JP Morgan Comments On Signet Jewelers Following Management Meetings
April 04, 2011 7:46 AM
JP Morgan recently hosted several investor meetings in NYC with Signet Jewelers (NYSE: SIG) CEO, Mike Barnes, CFO, Ron Ristau and IR Tim Jackson and came away very upbeat on how management plans to evolve the company longer-term. Exclusive brands now make up ~25% of the business, while total brand penetration is now > 50%. A rapidly growing bridal business is bringing in steady traffic from a younger demographic, and the overarching theme is that this is no longer a highly commoditized, older generation focused business model.
The business is evolving, and we believe is well positioned to continue taking share in what is now a highly rationalized playing field. The key topics that seem to be on investors' minds are what are the plans on capital re-deployment, what is happening with SG&A growth, how will cost inflation impact the P&L this year and where can margins go over time.

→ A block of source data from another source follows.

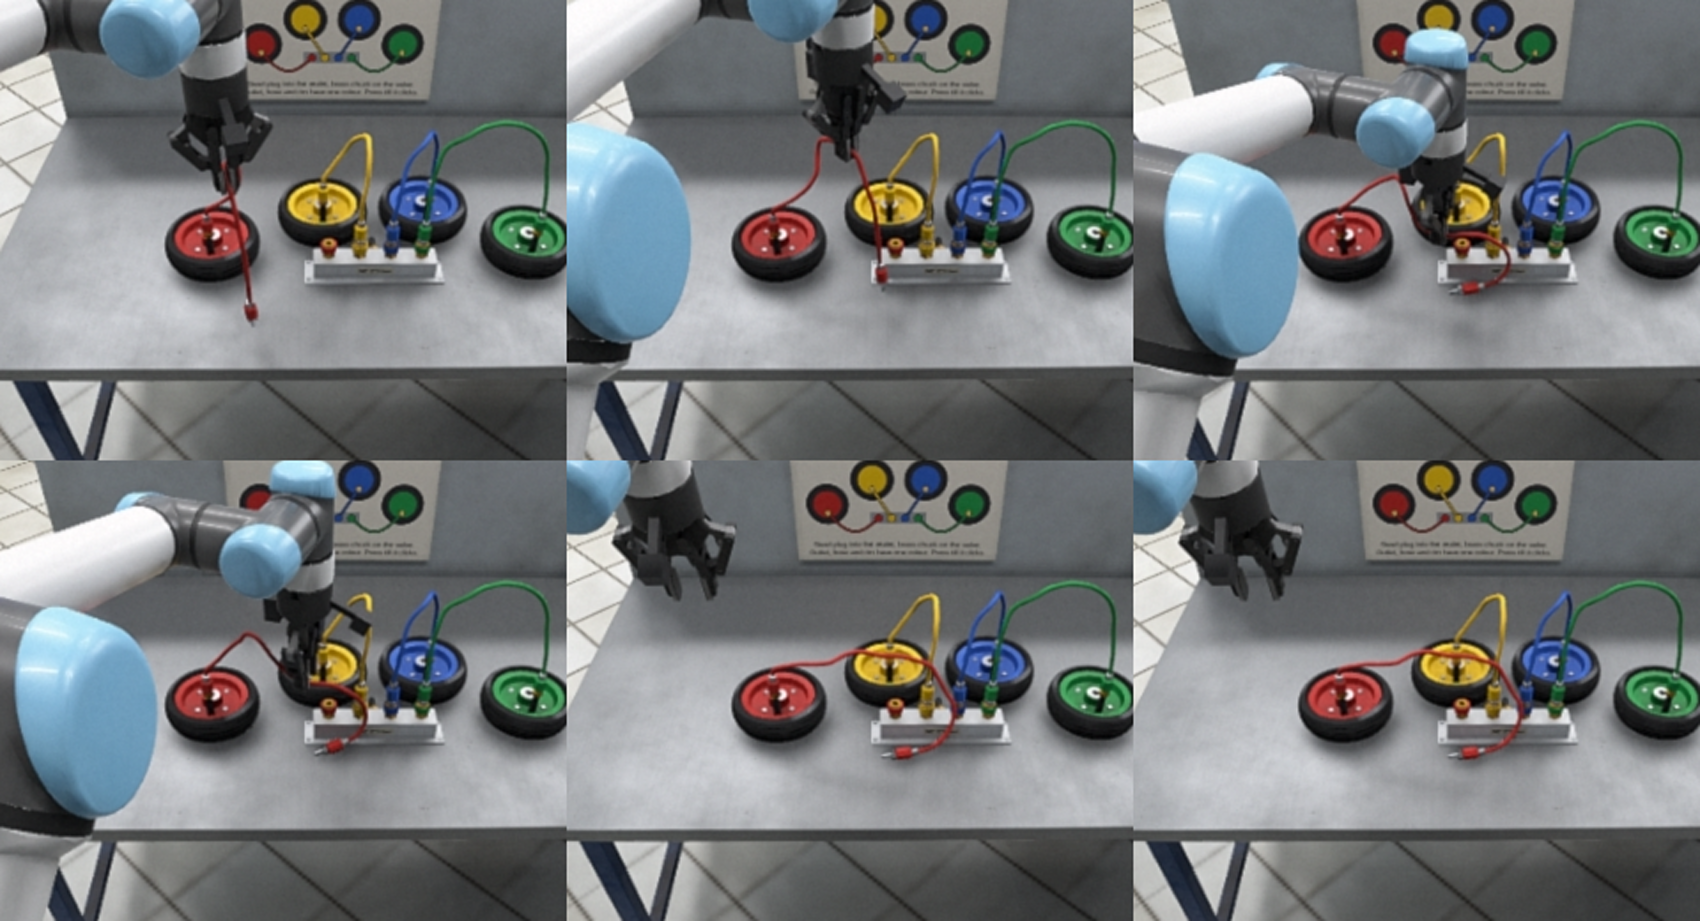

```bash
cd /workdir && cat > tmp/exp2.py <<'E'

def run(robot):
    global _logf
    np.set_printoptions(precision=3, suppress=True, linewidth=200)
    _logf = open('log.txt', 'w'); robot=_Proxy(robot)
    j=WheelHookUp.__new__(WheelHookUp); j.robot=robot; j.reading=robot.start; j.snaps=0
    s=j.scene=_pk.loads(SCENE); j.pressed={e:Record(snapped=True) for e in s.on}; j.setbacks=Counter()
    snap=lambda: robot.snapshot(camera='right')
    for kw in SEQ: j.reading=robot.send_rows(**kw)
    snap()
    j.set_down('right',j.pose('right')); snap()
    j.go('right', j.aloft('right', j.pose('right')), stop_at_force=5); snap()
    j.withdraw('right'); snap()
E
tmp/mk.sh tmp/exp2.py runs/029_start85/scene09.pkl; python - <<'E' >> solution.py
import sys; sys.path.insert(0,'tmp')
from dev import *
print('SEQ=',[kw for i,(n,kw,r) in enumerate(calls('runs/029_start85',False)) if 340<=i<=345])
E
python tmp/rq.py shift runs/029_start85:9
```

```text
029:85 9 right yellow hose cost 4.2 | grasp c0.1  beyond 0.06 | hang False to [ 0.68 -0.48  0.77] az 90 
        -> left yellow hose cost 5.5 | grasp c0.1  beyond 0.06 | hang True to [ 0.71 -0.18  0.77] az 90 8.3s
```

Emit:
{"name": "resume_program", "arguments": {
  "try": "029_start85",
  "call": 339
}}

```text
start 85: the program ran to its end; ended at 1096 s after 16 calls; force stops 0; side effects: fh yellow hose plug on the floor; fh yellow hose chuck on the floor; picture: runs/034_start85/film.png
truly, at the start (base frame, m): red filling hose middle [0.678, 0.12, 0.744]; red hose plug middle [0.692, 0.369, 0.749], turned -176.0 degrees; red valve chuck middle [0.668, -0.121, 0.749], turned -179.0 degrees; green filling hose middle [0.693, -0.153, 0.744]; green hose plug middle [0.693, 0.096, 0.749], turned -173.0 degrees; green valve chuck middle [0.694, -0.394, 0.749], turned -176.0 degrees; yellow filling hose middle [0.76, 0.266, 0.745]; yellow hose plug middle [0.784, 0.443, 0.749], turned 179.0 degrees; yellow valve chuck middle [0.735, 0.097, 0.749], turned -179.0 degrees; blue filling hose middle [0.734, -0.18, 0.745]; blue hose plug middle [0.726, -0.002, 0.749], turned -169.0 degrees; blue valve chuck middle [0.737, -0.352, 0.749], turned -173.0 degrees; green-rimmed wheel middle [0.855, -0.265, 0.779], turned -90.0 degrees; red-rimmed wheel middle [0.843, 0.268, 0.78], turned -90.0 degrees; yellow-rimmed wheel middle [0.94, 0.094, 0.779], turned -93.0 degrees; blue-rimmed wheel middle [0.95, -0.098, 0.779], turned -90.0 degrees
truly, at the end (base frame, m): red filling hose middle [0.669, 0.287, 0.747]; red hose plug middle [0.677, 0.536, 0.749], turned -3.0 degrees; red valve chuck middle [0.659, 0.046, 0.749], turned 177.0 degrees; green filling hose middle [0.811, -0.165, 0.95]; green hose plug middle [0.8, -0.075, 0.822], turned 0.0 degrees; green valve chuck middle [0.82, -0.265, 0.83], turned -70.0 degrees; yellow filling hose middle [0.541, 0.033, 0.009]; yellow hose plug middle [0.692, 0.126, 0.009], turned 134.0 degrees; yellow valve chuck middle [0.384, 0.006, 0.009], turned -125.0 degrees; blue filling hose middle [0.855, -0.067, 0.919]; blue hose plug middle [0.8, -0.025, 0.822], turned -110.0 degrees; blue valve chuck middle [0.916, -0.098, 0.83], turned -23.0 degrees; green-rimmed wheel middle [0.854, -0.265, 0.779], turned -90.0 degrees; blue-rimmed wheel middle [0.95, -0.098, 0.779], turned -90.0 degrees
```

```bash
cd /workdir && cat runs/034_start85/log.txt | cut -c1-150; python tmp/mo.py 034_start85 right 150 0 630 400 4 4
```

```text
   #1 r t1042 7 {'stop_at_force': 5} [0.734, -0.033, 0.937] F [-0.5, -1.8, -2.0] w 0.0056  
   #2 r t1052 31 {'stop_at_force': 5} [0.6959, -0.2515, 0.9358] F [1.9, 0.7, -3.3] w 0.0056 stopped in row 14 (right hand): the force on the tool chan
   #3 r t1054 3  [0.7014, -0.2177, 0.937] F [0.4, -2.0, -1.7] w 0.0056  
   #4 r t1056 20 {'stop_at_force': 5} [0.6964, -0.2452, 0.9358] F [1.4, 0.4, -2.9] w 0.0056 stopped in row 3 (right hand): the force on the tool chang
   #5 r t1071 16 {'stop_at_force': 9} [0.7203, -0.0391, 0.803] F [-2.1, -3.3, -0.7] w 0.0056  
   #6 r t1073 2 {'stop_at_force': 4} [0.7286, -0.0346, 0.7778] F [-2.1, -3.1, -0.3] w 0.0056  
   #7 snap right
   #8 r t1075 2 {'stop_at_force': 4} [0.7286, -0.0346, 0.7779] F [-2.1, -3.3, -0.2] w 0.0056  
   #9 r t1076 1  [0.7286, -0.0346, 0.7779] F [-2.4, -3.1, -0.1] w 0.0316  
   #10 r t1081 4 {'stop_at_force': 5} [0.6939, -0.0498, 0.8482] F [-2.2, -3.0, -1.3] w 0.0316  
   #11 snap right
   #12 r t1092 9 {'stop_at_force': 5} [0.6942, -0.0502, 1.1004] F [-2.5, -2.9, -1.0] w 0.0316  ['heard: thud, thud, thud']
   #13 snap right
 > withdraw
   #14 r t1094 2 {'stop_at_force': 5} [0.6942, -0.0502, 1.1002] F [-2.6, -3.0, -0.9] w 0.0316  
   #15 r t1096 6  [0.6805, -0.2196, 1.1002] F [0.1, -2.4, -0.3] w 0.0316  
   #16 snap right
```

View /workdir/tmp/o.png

JP Morgan continues to believe that, backed by its evolving business model SIG represents a very attractive market share story, as they look very well positioned to continue taking share in an up-trending industry for the foreseeable future. Between their scale, in-house credit operations ad balance sheet strength, JP Morgan sees a number of ways that SIG shares can continue to move higher from here. JP Morgan reiterates its OW rating and is raising estimates and its PT to $52 from $50.